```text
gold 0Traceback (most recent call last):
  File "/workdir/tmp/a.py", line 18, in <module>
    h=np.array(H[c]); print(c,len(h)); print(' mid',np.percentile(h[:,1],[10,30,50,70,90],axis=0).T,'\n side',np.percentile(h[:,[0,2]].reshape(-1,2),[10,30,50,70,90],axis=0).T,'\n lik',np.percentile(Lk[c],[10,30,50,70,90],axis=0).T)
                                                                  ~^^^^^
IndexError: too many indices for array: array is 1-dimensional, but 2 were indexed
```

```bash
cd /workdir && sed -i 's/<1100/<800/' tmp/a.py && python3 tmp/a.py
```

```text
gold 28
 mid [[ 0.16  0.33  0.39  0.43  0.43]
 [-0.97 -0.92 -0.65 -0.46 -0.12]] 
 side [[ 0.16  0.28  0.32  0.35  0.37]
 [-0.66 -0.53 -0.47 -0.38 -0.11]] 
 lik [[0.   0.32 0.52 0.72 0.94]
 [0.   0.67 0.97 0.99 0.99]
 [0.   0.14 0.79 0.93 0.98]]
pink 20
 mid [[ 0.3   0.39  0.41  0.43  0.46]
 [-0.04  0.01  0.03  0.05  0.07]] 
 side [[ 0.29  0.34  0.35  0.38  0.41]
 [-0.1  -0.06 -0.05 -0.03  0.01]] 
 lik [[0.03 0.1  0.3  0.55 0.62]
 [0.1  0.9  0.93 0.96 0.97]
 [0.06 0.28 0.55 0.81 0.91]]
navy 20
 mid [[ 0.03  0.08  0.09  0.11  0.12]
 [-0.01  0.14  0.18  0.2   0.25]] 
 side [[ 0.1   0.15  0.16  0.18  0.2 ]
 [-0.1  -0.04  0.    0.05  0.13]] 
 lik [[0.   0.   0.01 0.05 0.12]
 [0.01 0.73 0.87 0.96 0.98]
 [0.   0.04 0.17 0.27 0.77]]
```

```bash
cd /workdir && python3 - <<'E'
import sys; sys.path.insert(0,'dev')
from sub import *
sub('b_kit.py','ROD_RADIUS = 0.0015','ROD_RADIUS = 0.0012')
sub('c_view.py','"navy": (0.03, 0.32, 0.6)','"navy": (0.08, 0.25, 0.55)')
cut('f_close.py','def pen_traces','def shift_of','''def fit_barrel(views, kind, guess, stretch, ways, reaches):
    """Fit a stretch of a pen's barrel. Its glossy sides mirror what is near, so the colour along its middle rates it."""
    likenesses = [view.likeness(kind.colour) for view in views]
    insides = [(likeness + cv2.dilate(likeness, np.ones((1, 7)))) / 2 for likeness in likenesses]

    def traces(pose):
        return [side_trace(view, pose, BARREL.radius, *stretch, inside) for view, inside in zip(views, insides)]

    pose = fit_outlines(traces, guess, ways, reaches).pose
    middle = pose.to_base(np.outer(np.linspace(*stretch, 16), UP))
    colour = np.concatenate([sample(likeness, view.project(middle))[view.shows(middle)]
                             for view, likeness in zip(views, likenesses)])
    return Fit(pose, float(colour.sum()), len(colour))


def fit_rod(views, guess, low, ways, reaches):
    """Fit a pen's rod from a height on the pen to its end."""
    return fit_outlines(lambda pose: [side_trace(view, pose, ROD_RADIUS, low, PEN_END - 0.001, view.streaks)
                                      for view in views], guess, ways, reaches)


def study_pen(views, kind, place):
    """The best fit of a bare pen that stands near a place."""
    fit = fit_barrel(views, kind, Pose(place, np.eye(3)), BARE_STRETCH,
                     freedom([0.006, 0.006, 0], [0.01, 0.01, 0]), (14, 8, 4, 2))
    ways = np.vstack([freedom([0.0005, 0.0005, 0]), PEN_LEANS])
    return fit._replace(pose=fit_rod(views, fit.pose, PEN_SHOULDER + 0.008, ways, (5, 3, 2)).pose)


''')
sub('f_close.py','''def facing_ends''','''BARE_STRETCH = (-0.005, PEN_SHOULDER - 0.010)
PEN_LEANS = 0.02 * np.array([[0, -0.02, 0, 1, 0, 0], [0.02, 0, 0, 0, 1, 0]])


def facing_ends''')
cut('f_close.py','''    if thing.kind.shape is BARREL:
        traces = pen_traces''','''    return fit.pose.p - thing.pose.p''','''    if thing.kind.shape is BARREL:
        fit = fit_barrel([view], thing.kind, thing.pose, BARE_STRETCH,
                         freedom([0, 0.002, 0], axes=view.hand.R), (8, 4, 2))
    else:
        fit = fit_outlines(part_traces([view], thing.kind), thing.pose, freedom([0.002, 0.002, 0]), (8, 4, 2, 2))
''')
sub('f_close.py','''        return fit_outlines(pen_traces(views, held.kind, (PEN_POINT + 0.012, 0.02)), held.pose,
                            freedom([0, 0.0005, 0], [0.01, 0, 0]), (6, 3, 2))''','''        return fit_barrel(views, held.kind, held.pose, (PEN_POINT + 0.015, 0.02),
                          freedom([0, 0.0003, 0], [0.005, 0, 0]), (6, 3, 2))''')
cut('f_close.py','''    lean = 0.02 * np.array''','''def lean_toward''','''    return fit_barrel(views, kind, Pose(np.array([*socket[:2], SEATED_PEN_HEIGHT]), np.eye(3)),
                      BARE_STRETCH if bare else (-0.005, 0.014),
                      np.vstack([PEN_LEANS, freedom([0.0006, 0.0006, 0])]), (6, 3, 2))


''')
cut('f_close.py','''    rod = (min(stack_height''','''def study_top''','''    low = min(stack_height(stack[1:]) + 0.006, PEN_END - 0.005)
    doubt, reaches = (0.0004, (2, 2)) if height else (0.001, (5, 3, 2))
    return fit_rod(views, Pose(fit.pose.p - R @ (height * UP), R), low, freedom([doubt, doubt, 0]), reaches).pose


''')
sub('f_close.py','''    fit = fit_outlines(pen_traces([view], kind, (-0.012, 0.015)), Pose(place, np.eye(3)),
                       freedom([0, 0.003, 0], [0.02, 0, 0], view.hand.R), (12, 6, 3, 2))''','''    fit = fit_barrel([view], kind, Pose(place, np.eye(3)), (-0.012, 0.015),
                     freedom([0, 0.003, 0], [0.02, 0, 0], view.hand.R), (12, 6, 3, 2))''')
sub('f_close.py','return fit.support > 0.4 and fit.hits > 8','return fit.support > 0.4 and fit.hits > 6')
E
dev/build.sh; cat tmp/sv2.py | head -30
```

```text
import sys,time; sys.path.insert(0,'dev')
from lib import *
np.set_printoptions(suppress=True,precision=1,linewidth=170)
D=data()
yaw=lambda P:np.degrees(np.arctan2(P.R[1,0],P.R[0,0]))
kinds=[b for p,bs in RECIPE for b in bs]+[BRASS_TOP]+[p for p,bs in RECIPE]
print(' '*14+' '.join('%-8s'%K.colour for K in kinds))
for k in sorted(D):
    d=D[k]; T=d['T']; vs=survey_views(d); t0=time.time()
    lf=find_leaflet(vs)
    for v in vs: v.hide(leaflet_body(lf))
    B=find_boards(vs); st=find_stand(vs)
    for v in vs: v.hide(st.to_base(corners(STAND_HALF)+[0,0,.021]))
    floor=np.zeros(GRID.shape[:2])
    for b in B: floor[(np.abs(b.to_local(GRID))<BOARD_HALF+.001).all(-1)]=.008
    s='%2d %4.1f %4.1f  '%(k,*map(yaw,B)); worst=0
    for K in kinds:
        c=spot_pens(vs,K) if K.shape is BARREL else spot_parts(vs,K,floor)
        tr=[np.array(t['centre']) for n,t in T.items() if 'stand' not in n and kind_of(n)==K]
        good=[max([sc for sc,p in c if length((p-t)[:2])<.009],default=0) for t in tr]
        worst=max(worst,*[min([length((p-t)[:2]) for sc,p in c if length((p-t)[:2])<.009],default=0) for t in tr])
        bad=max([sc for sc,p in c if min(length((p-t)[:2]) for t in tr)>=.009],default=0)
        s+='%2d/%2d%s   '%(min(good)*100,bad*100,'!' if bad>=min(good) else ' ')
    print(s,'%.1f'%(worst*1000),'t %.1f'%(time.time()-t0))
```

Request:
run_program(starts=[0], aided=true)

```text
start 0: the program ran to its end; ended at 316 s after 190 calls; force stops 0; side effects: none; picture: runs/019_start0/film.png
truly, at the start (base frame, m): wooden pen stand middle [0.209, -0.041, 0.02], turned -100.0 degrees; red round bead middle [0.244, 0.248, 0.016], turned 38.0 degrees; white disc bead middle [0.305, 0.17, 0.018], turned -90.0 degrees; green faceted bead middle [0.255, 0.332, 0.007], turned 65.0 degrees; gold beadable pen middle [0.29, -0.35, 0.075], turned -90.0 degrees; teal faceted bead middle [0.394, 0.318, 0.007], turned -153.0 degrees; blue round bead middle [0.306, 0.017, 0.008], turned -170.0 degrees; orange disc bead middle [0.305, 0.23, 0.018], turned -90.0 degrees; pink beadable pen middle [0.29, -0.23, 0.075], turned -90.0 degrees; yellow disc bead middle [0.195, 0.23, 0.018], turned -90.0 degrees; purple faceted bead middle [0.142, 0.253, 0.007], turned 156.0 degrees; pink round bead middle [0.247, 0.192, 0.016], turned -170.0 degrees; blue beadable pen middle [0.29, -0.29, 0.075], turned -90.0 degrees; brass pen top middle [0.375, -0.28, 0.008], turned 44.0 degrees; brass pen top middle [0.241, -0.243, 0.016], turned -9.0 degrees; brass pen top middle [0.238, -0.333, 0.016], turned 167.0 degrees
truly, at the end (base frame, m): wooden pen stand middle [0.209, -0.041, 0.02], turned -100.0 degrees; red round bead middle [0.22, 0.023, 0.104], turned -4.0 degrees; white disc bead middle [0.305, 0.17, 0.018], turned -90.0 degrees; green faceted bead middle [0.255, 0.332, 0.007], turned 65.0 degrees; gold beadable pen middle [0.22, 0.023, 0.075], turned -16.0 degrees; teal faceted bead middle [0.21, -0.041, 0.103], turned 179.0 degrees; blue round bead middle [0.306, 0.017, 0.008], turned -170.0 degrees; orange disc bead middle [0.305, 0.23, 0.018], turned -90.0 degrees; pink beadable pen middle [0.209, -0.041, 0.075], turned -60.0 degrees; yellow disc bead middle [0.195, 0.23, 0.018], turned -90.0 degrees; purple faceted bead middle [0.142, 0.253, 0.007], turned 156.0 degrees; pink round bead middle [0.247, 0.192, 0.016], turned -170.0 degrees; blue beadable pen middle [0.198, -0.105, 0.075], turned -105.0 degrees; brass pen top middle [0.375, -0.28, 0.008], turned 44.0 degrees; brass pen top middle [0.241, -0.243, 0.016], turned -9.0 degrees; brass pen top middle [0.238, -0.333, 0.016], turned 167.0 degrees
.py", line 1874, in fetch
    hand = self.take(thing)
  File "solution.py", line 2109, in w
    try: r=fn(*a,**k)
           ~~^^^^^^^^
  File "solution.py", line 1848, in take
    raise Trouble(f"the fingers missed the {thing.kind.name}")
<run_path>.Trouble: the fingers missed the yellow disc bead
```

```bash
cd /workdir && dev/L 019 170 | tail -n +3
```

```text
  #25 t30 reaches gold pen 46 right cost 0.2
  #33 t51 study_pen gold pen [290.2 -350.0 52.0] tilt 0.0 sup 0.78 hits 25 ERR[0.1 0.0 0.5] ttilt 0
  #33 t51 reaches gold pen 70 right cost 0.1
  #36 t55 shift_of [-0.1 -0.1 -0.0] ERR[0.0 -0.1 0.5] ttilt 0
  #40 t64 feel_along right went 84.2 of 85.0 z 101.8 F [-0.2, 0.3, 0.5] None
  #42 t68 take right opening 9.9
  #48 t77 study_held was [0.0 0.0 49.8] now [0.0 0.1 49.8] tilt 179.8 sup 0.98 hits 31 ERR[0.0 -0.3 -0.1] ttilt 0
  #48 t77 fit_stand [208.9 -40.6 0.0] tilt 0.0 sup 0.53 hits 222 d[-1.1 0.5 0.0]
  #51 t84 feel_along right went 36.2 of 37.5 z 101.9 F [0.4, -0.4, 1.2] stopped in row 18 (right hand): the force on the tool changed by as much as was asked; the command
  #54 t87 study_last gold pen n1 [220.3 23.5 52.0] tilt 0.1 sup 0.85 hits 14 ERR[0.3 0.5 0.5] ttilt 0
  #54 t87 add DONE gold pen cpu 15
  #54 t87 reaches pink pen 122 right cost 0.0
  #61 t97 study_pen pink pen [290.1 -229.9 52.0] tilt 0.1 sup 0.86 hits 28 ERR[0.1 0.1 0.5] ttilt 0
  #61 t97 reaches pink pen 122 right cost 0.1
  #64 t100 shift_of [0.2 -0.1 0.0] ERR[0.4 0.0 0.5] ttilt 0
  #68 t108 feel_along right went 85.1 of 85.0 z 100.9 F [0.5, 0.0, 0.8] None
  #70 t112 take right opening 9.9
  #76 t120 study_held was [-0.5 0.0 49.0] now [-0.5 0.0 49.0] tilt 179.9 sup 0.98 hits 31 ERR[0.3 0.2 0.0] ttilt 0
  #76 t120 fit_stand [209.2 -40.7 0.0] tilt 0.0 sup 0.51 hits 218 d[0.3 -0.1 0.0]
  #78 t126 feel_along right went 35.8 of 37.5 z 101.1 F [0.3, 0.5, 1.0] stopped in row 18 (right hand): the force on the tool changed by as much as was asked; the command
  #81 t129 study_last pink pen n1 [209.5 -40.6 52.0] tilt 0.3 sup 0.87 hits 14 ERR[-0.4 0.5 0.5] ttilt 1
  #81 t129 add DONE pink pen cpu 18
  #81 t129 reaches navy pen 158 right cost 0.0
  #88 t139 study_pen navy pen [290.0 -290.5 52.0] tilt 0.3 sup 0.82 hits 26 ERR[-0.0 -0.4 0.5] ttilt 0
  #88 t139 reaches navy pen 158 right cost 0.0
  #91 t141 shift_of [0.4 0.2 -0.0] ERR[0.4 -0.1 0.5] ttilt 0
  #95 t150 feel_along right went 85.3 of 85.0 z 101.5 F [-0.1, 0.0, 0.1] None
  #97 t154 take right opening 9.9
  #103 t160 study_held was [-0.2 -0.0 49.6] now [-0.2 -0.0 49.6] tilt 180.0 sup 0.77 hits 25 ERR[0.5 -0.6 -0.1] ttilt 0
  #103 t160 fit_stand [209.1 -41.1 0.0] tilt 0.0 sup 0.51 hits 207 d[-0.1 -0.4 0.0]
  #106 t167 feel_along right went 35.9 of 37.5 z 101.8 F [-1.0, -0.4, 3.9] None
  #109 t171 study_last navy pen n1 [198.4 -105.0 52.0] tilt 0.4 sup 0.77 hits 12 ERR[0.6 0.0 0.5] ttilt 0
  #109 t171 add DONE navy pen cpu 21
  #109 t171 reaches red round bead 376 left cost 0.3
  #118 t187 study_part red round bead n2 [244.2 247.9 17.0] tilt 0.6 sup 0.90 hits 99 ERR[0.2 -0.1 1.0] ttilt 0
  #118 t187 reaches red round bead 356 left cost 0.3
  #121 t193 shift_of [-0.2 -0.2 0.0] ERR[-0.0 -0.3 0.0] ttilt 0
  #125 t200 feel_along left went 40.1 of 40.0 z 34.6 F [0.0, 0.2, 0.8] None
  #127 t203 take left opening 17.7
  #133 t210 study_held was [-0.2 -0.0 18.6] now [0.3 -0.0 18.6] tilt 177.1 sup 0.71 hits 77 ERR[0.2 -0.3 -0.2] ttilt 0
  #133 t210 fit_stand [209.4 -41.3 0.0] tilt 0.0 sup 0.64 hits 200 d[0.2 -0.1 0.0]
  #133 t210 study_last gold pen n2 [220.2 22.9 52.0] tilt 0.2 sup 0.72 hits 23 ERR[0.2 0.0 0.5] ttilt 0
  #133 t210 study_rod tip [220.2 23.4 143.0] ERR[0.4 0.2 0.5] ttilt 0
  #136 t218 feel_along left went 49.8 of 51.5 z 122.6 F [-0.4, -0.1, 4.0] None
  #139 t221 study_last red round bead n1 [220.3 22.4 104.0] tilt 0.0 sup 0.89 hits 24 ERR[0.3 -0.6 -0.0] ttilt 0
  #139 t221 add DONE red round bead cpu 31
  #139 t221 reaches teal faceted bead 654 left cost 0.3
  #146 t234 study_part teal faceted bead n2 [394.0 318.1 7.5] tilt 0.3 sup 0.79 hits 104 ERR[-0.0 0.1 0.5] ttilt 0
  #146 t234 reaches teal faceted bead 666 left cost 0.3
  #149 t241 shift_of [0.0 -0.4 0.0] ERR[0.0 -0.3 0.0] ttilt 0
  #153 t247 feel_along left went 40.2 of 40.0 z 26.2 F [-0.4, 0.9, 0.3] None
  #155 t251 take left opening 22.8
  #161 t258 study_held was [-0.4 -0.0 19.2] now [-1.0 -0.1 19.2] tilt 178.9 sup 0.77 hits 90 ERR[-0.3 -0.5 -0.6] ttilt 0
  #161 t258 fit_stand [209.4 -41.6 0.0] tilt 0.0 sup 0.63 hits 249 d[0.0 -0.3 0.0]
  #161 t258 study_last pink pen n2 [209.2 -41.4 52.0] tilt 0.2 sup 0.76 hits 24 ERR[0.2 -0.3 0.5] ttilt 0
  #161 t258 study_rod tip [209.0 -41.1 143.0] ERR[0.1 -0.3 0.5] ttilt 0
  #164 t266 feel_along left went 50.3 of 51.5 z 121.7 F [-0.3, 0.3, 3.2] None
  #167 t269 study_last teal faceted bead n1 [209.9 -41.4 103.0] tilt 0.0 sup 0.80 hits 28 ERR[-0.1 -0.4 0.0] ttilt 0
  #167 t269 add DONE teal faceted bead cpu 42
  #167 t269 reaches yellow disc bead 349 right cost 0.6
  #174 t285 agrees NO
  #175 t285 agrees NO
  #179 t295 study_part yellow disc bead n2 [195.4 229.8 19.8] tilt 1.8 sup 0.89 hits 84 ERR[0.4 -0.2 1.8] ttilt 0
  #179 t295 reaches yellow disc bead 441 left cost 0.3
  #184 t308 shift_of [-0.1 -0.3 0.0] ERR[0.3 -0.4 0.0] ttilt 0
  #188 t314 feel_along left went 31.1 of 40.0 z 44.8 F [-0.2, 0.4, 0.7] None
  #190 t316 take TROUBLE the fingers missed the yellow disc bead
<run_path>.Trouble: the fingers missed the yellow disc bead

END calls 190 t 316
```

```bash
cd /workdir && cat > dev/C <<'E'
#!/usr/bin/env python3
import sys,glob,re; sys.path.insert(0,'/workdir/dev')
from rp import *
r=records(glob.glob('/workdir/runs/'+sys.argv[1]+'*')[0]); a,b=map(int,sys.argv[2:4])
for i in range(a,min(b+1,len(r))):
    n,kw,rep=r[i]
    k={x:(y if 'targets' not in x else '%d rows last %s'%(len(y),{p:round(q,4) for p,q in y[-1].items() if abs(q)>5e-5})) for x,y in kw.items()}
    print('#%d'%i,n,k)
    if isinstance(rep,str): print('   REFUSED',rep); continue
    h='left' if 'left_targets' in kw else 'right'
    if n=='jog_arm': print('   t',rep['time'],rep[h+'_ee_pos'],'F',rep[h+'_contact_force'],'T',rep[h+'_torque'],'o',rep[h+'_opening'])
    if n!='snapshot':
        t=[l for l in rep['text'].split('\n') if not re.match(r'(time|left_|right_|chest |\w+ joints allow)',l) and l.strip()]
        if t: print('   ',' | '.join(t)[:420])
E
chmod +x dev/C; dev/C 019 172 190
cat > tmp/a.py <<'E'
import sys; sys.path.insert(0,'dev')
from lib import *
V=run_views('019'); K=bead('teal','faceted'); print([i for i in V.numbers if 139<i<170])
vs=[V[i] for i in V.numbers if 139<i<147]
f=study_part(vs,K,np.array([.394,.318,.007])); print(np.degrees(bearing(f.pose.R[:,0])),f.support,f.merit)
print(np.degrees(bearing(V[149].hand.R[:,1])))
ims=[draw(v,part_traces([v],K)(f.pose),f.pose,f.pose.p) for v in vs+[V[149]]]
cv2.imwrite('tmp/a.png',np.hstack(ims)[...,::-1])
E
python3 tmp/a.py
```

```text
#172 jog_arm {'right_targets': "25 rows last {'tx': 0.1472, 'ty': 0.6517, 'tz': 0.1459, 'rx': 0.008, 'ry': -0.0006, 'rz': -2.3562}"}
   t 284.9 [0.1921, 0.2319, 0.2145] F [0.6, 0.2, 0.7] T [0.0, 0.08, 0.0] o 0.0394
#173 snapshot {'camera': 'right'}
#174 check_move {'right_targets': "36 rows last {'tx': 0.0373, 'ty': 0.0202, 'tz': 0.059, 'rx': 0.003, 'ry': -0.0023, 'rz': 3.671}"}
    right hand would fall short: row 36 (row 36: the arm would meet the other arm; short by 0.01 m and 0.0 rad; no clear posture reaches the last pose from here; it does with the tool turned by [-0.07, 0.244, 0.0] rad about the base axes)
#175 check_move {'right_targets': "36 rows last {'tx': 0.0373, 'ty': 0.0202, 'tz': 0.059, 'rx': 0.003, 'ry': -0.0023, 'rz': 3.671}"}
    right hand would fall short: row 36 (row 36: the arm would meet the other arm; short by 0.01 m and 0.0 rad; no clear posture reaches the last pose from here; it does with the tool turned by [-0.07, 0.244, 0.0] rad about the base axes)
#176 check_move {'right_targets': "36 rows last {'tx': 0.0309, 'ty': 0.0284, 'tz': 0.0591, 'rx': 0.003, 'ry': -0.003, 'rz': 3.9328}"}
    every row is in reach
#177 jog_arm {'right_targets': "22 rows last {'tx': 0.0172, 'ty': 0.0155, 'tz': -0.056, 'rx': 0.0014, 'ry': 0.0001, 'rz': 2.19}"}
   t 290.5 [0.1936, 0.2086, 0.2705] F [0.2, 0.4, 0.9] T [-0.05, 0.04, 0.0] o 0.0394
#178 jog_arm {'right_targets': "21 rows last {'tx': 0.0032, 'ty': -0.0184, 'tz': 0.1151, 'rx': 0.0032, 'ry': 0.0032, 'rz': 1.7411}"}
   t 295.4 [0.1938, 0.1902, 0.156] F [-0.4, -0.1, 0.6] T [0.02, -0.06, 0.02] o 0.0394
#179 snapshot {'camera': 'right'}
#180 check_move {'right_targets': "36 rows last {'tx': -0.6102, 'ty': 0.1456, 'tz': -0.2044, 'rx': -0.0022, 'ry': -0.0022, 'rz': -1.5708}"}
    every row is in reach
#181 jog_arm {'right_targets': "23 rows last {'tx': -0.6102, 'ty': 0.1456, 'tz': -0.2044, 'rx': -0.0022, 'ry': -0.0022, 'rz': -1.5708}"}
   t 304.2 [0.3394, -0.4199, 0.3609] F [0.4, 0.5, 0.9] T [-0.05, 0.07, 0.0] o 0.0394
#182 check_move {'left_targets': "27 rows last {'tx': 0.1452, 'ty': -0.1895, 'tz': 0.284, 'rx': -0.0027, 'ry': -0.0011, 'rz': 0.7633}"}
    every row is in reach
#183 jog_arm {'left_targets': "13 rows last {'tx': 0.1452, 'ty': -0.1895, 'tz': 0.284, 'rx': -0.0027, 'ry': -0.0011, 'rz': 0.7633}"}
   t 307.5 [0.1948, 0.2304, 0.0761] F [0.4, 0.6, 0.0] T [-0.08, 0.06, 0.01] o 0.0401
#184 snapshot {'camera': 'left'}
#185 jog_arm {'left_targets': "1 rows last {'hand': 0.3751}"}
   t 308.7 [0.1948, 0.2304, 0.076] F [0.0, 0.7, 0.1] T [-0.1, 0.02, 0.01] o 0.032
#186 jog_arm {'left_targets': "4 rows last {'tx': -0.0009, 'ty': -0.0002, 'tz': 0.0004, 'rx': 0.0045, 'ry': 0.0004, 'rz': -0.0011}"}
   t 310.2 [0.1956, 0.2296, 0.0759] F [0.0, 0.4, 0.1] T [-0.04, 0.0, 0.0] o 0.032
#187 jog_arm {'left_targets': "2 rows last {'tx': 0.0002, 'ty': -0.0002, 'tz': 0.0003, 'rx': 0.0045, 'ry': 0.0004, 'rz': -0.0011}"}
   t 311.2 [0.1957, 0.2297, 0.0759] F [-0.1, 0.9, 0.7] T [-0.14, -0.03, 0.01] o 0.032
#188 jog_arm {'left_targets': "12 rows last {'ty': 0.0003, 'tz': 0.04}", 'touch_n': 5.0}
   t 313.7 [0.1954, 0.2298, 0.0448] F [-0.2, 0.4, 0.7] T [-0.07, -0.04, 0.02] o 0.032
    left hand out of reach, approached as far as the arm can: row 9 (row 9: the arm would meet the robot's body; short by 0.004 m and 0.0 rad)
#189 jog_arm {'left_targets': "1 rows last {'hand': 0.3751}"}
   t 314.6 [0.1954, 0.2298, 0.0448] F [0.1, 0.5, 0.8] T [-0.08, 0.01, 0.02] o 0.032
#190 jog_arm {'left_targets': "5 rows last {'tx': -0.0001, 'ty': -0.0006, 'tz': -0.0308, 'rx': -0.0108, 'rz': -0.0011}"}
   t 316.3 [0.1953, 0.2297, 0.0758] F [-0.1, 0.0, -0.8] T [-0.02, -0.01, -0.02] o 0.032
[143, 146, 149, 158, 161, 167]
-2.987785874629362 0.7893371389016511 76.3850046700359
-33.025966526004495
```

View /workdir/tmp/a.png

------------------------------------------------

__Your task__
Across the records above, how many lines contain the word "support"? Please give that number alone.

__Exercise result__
2